Até há alguns meses, o senador Jaques Wagner (PT) não era só candidato a reeleição como também era considerado um dos favoritos na corrida.


Tanto que o PT e o governo, ao invés de pensar em abrir espaço para uma sigla aliada, bancaram o nome dele e o do também ex-governador Rui Costa (PT) em uma chapa “puro-sangue”, completada pela tentativa de reeleição de Jerônimo Rodrigues (PT).


Todavia, o escândalo do Banco Master se tornou uma pedra no sapato de Wagner ao ponto de pairarem dúvidas sobre ele ser imbatível no processo eleitoral de outubro.

 

O ex-líder do governo Lula nega qualquer implicação legal com o escândalo. Sequer consegue enxergar problema moral no fato de ter pedido apoio de Augusto Lima, sócio de Daniel Vorcaro, para comprar um apartamento de luxo na capital baiana.


Só que, desde que Wagner emergiu como um potencial dano colateral da investigação, o senador não deixa o noticiário nacional, com reflexos também na imprensa baiana. E, por mais que o entorno dele tente fazer acreditar que não houve ranhura na imagem do ex-governador, é improvável que Wagner passe ileso a esse turbilhão ao qual foi tragado.

 

O episódio do pedido de compra do apartamento a Augusto Lima já havia sido mal explicado. Por mais que haja uma relação, é difícil encontrar uma amizade que implique o risco de R$ 2,5 milhões apenas como um “apoio”.


Ou talvez seja necessário que revisemos nossos círculos de amizade. Desde que eclodiu a narrativa, em meio a uma fase da Operação Compliance Zero, Wagner naturalizou o episódio e não se privou de responder. A justificativa, entretanto, pareceu constrangedora, ao mesmo tempo em que foi incapaz de causar rubor na face dele.

 

Agora, a venda de um terreno com valorização de 115 vezes em Camaçari é a estrela dos holofotes contra o senador. Tratada como “palhaçada” pelo próprio Wagner, a investigação do Master bloqueou bens que estavam em processo de venda do ex-governador.


Um apartamento também de luxo no Corredor da Vitória, no valor de R$ 10 milhões, e um terreno ao lado do novo empreendimento do Grupo City, em Camaçari, no valor de R$ 15 milhões. Ambos, segundo o próprio senador, vendidos dentro da mais absoluta legalidade.

 

No entanto, o terreno à margem de uma rodovia concebida pelo próprio Wagner enquanto governador e supervalorizado após um acordo envolvendo o Grupo City, o governo da Bahia e o município de Camaçari (ora sob administração do petista Luiz Caetano), se torna um incômodo para quem está às vésperas de retornar às urnas.

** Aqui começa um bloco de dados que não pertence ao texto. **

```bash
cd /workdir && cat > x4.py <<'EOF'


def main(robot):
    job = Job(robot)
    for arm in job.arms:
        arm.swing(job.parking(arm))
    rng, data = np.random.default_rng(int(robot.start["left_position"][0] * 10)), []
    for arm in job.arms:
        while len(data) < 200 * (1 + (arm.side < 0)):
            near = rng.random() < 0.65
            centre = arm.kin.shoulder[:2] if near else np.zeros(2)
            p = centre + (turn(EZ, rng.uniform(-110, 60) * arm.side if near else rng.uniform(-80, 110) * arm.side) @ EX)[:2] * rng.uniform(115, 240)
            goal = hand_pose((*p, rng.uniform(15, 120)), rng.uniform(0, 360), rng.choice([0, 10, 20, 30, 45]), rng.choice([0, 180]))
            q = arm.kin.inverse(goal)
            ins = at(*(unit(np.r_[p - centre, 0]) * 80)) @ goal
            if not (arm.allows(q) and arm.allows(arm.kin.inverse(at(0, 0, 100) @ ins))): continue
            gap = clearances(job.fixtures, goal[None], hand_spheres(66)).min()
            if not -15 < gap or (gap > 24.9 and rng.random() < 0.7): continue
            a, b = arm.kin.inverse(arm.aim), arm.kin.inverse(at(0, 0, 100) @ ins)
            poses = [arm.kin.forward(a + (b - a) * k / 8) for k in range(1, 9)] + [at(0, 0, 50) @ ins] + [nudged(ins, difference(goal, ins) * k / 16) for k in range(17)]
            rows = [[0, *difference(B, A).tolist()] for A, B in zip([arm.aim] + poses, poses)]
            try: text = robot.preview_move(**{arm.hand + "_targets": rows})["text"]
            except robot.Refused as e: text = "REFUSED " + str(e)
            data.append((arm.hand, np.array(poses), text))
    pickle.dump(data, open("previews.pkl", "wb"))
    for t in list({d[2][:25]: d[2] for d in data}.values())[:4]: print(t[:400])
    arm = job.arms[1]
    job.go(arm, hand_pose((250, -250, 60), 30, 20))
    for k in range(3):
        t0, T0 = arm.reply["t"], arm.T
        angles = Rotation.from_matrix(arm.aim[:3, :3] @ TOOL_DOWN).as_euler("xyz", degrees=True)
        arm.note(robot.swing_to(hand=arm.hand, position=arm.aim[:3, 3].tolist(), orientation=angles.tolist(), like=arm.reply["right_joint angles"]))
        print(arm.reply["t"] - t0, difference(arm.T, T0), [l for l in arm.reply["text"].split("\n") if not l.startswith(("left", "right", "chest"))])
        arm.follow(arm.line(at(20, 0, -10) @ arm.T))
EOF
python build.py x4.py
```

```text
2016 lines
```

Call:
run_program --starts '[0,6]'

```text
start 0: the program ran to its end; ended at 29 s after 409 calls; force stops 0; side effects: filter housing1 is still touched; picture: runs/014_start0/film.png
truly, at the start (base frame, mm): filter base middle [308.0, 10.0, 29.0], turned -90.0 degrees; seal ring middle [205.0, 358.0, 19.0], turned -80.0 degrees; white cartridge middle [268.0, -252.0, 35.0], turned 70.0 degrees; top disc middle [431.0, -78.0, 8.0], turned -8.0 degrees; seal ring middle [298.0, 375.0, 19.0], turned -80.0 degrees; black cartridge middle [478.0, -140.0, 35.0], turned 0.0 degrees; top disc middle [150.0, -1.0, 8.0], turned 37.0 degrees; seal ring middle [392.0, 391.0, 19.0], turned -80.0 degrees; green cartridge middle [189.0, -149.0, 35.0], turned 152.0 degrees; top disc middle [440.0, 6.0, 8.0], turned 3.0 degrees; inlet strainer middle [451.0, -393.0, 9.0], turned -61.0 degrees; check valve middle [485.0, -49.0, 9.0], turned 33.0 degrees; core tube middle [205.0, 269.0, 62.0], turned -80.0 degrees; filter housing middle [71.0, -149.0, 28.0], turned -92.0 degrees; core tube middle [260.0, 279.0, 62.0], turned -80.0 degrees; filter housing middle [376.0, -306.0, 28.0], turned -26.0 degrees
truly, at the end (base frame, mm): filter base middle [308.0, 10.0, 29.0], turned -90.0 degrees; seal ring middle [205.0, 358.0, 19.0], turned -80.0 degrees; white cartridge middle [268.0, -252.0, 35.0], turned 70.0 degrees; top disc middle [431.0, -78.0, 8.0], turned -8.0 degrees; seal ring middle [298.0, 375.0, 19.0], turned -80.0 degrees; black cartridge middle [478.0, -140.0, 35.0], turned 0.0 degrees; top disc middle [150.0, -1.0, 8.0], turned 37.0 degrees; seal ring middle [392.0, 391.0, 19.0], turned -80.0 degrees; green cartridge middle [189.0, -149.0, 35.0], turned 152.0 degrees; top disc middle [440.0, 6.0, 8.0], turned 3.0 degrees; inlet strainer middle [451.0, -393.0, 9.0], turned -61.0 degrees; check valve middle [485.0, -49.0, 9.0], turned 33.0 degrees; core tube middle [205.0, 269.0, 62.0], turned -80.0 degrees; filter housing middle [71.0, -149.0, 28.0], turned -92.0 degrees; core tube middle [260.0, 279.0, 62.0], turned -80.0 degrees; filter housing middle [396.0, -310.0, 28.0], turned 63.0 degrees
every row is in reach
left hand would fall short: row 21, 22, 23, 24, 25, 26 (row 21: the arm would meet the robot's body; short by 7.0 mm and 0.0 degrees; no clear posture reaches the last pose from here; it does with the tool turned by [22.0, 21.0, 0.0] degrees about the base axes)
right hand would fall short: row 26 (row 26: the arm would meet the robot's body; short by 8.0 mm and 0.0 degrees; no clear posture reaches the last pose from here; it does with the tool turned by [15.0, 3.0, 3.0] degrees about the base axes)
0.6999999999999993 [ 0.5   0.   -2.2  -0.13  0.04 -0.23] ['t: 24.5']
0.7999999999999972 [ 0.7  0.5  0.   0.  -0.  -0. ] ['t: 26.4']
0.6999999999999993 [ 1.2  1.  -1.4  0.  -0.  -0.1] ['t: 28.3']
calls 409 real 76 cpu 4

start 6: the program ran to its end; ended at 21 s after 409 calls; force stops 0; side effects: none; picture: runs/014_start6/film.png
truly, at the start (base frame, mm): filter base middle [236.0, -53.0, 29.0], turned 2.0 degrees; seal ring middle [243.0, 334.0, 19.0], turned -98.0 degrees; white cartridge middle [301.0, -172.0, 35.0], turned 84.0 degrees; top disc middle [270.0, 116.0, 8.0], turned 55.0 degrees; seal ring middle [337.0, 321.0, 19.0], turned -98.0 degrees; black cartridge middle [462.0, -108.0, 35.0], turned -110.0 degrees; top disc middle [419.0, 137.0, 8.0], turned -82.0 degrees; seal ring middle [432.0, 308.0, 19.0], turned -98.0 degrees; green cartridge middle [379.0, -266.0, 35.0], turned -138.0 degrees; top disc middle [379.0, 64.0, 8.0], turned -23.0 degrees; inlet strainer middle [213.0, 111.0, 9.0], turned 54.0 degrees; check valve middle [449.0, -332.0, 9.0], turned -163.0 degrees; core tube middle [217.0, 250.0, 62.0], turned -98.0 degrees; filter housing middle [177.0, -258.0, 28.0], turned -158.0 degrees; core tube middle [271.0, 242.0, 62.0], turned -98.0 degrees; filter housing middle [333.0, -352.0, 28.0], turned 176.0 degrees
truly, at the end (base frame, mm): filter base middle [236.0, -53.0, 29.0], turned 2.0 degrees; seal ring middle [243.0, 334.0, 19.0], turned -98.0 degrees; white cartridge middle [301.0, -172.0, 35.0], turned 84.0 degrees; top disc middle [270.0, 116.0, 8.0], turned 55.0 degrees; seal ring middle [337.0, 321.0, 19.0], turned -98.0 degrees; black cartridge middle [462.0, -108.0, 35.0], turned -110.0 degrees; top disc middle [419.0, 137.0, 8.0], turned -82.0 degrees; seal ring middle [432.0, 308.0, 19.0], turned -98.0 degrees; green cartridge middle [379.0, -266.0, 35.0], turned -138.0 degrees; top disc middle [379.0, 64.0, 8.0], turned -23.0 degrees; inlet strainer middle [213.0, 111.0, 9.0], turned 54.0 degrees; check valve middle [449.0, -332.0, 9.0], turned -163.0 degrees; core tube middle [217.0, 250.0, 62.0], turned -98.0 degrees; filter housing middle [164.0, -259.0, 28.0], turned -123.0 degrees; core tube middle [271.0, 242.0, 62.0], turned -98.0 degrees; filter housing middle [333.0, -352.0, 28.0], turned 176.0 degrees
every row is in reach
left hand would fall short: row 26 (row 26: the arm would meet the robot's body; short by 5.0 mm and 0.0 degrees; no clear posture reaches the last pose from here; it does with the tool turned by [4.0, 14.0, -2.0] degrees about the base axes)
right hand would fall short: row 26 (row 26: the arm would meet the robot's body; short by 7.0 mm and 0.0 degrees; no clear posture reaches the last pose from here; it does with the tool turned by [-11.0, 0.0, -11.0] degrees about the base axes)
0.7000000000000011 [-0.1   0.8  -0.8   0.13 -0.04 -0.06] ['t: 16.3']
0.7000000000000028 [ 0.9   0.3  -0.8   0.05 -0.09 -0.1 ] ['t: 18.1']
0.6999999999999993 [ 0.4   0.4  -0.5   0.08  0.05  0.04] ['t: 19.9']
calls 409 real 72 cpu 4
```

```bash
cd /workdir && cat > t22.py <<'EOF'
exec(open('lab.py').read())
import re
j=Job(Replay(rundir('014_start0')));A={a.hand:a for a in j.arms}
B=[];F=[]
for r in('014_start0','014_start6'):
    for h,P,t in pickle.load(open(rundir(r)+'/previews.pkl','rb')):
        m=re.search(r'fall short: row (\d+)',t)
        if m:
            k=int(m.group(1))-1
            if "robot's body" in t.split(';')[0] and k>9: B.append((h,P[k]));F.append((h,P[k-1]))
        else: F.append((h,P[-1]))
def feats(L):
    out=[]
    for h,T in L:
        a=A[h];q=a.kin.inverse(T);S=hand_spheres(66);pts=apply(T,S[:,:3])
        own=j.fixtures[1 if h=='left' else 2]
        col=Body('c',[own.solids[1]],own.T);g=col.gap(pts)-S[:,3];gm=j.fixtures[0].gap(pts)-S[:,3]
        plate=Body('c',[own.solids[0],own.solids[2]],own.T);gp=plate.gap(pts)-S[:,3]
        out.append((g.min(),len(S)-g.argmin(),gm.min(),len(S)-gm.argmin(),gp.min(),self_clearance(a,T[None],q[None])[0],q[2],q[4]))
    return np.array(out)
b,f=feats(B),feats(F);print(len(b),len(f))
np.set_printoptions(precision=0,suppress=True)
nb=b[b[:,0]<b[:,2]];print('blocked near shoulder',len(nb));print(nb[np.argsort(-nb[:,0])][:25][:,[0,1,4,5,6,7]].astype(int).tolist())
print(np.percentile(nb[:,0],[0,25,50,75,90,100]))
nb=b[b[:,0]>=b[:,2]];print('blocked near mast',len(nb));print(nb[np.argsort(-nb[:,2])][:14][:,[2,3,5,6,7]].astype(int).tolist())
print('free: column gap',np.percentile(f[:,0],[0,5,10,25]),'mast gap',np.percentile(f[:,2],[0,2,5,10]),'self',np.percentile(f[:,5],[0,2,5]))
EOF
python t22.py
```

Na pior das hipóteses, os adversários podem argumentar advocacia administrativa para manchar a relação do senador com o eleitorado. Na melhor, vão jogar na disputa que Wagner tem muito a explicar, com dezenas de perguntas não respondidas a serem exploradas durante a campanha.

 

É claro que isso não coloca Wagner como um azarão para a reeleição. Ele, ao lado de Rui Costa, ainda mantém certo nível de favoritismo, dado o recall eleitoral, o uso da máquina estadual e federal e a própria história construída a partir do mito do responsável pela derrocada do carlismo em 2006.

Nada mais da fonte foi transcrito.